The patient, a 10 year old female with Costello syndrome, was found to have a chiari malformation during routine workup for precocious puberty. A prior echo revealed trivial mitral regurgitation and normal biventricular systolic function. Her past history also included severe developmental delay and well controlled GERD. Preoperative physical exam revealed limited neck mobility, a Mallampati class III airway, and an unremarkable cardiopulmonary evaluation. She was premedicated with oral midazolam, received an inhalational induction for IV placement and was intubated with video laryngoscopy. Intraoperatively, the patient developed atrial arrhythmias but remained hemodynamically stable. She was extubated and transferred to the PICU in stable condition.
There are significant anesthetic considerations in patients with Costello syndrome due to its multisystem involvement. Patients present with a short neck, macroglossia, airway papillomata, and hypertrophied airway tissues. As a result, intubating conditions must be optimized which involves proper positioning, use of muscle relaxants, and appropriate airway equipment. Despite concern for airway obstruction, severe developmental delay often requires premedication. In our case, the decision was made to intubate using a Mcgrath after demonstrating successful mask ventilation. Cardiac abnormalities have also been described in this patient population. Although an old echo was within normal limits in our patient, she was lost to follow up and had not been re-evaluated by cardiology. Intraoperatively, she experienced variable P-wave morphology unrelated to the brainstem manipulation by the surgeon. Electrolyte abnormalities must be ruled out due to the potential for metabolic dysfunction. The perioperative use of TEE and precordial Doppler in addition to invasive monitoring must be considered depending on the surgical procedure. Dermatologic manifestations include excessive skin wrinkling with deep creases in the palms and soles, hyperpigmentation, and acanthosis nigricans. The increased skin laxity in our patient made obtaining IV access difficult. Neurologic findings include seizures, cerebral atrophy, dilated ventricles, and postnatal cerebellar overgrowth which may lead to development of a Chiari I malformation.
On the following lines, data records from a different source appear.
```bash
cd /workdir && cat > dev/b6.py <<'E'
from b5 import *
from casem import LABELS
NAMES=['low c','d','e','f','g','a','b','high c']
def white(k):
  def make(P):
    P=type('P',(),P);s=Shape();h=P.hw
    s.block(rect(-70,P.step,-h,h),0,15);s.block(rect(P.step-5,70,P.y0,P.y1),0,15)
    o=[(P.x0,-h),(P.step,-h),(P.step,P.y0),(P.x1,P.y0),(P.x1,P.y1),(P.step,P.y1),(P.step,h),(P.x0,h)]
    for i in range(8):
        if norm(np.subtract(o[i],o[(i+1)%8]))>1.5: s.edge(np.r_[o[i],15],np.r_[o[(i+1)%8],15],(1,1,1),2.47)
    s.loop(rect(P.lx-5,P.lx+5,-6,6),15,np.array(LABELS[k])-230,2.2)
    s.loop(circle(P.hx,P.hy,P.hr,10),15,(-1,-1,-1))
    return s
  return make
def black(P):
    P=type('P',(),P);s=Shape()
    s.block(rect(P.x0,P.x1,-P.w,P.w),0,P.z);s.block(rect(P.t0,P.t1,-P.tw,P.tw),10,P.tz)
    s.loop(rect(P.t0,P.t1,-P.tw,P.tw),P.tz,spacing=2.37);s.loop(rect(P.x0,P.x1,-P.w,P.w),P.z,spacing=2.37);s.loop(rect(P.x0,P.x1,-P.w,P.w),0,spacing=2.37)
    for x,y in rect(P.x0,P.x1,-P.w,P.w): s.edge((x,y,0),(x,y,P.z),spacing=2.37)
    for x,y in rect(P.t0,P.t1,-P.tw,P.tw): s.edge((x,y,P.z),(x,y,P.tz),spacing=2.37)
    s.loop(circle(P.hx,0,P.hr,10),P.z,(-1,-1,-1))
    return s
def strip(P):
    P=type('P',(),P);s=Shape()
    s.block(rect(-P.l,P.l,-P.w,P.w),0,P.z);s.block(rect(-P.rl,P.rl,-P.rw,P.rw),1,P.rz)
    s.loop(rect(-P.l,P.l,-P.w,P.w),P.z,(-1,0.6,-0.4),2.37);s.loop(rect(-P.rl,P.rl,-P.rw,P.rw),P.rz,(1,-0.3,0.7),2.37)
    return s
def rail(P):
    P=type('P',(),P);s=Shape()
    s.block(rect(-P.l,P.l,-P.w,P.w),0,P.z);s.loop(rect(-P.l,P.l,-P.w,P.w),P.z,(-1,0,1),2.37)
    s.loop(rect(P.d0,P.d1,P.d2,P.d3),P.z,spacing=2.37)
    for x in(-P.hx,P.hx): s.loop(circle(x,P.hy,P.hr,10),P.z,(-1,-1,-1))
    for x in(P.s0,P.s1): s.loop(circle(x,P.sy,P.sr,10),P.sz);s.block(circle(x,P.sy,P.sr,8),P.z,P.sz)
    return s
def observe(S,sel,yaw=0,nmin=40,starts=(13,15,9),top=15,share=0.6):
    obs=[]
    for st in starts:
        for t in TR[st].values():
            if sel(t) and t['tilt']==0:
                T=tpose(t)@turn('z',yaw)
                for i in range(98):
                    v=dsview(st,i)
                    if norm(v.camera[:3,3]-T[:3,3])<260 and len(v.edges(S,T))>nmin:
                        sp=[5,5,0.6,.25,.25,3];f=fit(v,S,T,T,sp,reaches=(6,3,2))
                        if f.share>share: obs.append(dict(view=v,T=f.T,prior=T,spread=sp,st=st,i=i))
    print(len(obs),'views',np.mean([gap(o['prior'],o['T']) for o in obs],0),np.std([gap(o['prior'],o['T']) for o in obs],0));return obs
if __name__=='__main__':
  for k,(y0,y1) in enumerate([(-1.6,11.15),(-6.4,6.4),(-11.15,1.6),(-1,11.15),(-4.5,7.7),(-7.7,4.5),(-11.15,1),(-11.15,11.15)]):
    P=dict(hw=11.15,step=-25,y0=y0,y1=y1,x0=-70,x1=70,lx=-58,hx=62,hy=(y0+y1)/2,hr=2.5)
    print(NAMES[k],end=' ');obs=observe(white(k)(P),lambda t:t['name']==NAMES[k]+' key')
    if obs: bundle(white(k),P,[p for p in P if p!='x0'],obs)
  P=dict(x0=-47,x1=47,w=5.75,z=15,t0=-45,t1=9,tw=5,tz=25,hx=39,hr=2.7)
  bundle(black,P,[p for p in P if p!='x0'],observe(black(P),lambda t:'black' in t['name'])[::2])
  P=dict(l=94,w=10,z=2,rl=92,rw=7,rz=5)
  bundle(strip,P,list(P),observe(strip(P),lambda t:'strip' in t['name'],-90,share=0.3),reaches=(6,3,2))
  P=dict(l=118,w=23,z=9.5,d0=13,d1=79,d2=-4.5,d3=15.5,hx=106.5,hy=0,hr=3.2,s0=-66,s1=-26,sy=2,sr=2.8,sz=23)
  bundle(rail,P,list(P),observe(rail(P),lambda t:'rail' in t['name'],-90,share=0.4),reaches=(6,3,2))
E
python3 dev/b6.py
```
Patients with Costello syndrome presenting for other surgical procedures may benefit from neurologic evaluation including brain MRI. Additionally, they often exhibit hypotonia that can impact the use of muscle relaxants or increase the risk of post-operative respiratory complications.
Successful anesthetic management of patients with Costello syndrome requires a comprehensive preoperative evaluation and intraoperative plan to minimize the risk of potential complications.
Katcher K, Tobias J. Anesthetic implications of Costello syndrome. Paediatric Anaesthesia. 2003;13:257-262.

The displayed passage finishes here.